Effect of supplemental L-lysine-HCL and corn source on rumen fermentation and amino acid flow to the small intestine

Four lactating Jersey cows fitted with ruminal and duodenal cannulae were used in a 4 x 4 Latin square design trial to determine the effect of supplemental lysine in diets containing dry ground (GC) or steam-flaked (SFC, 360 g/L) corn on ruminal fermentation and amino acid (AA) flow to the duodenum. Supplemental L-lysine-HCL provided 10 g/d of additional Lys to the total mixed rations. There were no interactions between supplemental Lys and corn source. Supplemental Lys increased Lys intake, but did not alter nutrient intake and digestibility or N flow to the duodenum. Intake of dry matter (DM), organic matter (OM), and neutral detergent fiber (NDF) and ruminal digestibility of starch tended to be higher, whereas ruminal digestibility of DM, OM, acid detergent fiber, and NDF was lower for diets supplemented with SFC compared with GC. Whole-tract digestibility was similar for both corn supplements. Ruminal pH and molar proportions of volatile fatty acids were not affected by supplemental Lys or corn source; however, ruminal NH(3) concentrations were lowest when SFC was fed. Intake of N tended to be higher and the flow of total N and individual AA to the duodenum was higher for diets supplemented with SFC. There was a trend for increased flow of microbial N for diets supplemented with SFC. Supplemental L-lysine-HCL did not alter ruminal fermentation, flow of amino acid to the small intestine, or nutrient digestibility, but feeding SFC reduced ruminal fiber digestion and increased microbial protein synthesis and flow of amino acid to the duodenum.     

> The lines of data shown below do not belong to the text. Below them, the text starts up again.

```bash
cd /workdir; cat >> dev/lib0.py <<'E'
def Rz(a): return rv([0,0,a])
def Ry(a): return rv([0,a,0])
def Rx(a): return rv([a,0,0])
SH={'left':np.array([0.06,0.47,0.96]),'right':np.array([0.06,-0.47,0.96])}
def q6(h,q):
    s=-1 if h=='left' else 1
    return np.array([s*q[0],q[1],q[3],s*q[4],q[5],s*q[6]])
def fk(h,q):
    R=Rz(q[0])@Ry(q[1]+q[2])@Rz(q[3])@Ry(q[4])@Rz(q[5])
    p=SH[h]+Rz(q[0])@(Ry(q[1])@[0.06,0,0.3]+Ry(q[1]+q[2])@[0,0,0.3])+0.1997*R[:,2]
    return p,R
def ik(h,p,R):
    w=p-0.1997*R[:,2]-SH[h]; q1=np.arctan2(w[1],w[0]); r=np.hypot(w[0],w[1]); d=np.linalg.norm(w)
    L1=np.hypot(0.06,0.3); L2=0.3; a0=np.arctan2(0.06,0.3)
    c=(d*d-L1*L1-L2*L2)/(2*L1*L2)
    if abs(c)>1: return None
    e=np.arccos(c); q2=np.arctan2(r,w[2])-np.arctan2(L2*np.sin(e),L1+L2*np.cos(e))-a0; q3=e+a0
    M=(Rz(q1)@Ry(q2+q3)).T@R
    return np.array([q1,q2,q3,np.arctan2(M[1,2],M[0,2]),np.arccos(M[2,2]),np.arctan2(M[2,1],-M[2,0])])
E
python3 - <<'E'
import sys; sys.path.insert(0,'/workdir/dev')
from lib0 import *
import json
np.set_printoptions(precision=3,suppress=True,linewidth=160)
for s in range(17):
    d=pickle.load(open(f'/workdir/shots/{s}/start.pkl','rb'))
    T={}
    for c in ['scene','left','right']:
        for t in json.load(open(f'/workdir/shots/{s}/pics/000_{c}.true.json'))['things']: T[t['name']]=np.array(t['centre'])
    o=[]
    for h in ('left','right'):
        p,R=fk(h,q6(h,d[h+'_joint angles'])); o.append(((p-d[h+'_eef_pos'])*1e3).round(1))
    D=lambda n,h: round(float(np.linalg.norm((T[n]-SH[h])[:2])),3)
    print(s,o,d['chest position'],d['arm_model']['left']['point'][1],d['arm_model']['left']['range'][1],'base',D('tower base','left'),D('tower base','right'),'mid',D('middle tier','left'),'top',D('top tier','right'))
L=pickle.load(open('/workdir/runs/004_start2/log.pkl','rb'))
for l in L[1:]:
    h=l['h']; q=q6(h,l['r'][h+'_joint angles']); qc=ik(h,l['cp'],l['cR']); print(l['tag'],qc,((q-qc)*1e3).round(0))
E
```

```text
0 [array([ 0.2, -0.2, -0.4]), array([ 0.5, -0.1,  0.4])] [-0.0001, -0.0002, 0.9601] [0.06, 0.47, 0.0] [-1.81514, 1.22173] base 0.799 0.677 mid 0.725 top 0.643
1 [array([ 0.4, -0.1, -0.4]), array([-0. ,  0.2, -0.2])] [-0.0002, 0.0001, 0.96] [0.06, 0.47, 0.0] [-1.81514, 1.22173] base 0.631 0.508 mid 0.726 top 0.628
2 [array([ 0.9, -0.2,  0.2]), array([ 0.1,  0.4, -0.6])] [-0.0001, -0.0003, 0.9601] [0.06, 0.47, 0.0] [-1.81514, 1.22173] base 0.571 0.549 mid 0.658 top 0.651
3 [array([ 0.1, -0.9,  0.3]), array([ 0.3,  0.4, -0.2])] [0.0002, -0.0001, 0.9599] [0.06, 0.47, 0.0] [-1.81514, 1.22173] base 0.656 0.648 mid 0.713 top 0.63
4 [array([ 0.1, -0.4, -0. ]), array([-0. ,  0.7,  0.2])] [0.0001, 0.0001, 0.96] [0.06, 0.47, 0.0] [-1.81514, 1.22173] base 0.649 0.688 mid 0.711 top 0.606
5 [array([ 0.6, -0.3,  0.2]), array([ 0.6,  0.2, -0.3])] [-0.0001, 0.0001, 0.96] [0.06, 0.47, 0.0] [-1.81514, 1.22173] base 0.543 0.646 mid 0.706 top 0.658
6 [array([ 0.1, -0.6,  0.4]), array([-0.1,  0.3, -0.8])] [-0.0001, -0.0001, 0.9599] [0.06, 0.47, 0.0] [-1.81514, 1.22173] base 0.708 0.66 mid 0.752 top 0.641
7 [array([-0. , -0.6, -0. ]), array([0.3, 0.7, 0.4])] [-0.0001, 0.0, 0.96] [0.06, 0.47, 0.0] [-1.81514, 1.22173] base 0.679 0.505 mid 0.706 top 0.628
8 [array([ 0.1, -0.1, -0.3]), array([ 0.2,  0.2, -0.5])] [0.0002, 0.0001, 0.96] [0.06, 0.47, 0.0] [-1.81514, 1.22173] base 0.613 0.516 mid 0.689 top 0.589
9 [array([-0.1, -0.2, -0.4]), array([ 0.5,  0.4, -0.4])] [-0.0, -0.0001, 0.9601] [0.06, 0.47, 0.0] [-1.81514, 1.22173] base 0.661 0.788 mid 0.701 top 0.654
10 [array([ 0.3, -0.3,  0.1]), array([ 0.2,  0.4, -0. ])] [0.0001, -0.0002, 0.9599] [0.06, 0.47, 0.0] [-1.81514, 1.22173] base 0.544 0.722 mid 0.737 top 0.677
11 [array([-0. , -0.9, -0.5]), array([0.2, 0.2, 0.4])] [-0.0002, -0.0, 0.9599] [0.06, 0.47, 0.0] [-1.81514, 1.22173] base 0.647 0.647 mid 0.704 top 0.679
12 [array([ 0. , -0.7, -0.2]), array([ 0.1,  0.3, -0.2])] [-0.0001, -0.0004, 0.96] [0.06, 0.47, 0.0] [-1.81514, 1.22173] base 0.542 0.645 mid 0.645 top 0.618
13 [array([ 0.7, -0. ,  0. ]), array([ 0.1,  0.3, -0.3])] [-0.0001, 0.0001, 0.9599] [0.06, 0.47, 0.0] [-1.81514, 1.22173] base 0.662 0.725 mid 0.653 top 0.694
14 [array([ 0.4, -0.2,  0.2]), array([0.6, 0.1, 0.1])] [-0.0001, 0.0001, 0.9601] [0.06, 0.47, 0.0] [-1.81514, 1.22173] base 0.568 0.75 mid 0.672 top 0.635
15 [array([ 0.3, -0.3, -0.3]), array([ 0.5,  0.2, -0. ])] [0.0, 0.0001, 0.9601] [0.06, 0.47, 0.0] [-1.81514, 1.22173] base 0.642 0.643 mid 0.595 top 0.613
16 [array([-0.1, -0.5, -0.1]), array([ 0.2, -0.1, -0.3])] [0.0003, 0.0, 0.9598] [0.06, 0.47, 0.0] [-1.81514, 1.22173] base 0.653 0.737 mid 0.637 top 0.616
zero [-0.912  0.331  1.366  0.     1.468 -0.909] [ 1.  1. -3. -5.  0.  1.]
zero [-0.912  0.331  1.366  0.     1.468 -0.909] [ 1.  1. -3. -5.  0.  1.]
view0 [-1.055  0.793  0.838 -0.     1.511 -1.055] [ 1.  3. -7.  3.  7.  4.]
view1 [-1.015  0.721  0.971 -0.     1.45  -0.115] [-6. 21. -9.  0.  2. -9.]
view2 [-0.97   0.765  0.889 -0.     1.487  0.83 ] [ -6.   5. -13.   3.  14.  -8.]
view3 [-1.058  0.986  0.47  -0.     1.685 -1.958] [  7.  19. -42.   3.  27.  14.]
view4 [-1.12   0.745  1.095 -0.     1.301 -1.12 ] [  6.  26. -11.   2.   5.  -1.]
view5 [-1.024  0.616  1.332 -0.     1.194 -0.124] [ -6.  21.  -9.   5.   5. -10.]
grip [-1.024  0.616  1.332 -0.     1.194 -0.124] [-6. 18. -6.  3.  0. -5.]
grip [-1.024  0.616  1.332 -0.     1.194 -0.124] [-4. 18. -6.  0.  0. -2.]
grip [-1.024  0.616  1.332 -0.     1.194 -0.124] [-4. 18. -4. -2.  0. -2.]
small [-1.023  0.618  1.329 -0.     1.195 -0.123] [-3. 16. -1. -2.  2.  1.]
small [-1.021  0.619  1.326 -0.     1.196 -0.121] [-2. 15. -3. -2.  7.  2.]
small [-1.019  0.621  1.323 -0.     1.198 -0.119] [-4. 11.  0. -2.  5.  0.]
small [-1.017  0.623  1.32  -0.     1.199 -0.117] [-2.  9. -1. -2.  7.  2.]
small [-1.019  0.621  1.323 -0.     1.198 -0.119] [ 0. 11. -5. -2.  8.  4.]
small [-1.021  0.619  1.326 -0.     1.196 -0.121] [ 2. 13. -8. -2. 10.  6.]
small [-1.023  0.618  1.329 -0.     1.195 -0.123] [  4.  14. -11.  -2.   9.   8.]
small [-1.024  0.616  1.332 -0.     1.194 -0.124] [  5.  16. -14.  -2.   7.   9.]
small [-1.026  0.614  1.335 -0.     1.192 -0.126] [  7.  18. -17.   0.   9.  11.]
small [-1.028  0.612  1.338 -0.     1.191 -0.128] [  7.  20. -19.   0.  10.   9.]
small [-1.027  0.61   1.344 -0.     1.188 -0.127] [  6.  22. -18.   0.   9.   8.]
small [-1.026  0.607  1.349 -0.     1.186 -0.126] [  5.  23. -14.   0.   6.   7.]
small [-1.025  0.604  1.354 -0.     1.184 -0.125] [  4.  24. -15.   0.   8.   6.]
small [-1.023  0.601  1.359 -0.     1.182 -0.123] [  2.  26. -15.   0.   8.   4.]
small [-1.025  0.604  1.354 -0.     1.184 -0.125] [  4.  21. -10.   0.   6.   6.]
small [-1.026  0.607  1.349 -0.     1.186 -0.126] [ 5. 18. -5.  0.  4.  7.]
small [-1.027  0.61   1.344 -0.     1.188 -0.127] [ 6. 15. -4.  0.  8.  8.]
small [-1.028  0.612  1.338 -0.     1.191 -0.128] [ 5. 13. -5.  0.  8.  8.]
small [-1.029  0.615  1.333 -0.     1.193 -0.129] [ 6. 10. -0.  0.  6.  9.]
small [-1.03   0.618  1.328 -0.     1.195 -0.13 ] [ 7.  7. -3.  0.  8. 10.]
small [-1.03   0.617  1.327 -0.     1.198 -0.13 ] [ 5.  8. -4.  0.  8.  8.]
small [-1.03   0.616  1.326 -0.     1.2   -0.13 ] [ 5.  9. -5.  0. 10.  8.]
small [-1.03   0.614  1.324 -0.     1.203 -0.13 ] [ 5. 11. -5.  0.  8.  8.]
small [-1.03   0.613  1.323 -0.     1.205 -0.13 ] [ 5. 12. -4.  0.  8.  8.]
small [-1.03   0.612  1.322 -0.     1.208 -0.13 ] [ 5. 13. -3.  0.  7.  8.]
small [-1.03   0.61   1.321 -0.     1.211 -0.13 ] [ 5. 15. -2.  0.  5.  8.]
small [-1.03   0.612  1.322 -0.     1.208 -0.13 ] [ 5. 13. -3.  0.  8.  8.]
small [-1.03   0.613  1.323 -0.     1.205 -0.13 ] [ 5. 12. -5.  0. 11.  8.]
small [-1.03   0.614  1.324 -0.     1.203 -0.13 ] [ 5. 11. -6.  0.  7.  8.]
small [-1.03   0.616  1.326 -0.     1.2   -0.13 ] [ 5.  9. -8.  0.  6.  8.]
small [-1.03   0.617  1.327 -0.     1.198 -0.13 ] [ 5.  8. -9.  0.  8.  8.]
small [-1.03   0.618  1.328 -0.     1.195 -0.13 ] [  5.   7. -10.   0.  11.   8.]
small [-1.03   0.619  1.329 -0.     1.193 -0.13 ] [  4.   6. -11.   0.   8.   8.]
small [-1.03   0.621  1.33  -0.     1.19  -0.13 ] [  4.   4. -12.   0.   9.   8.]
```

Site and extent of nutrient digestion in lactating dairy cows fed alfalfa protein concentrate or soybean meal

In vivo and in situ trials were conducted to investigate the utilization of alfalfa protein concentrate as a protein supplement for lactating dairy cows. In the in vivo trial, four Holstein cows fitted with ruminal, duodenal, and ileal cannulae were used in a crossover experiment to measure site and extent of nutrient digestion. Isonitrogenous and isoenergetic diets containing alfalfa protein concentrate or soybean meal were fed four times daily. Sixty percent of dietary total N was provided by the test proteins. Ruminal ammonia and total VFA concentrations were lower in cows fed alfalfa protein concentrate. Fractional digestion coefficient of organic matter (52 vs. 43%) and degradation of dietary protein (57 vs. 47%) in the rumen were slightly lower in cows fed alfalfa protein concentrate. The ratio of amino acid flow to the small intestine to dietary intake of amino acid was higher in cows fed alfalfa protein concentrate. In the in situ trial, rate of N disappearance (2.4 vs. 9.5%.h-1) and potential protein degradability (35 vs. 68%) were lower for alfalfa protein concentrate. Results suggest that alfalfa protein concentrate may be more resistant to ruminal degradation than soybean meal and could be utilized as a relatively undegradable protein source for milk production.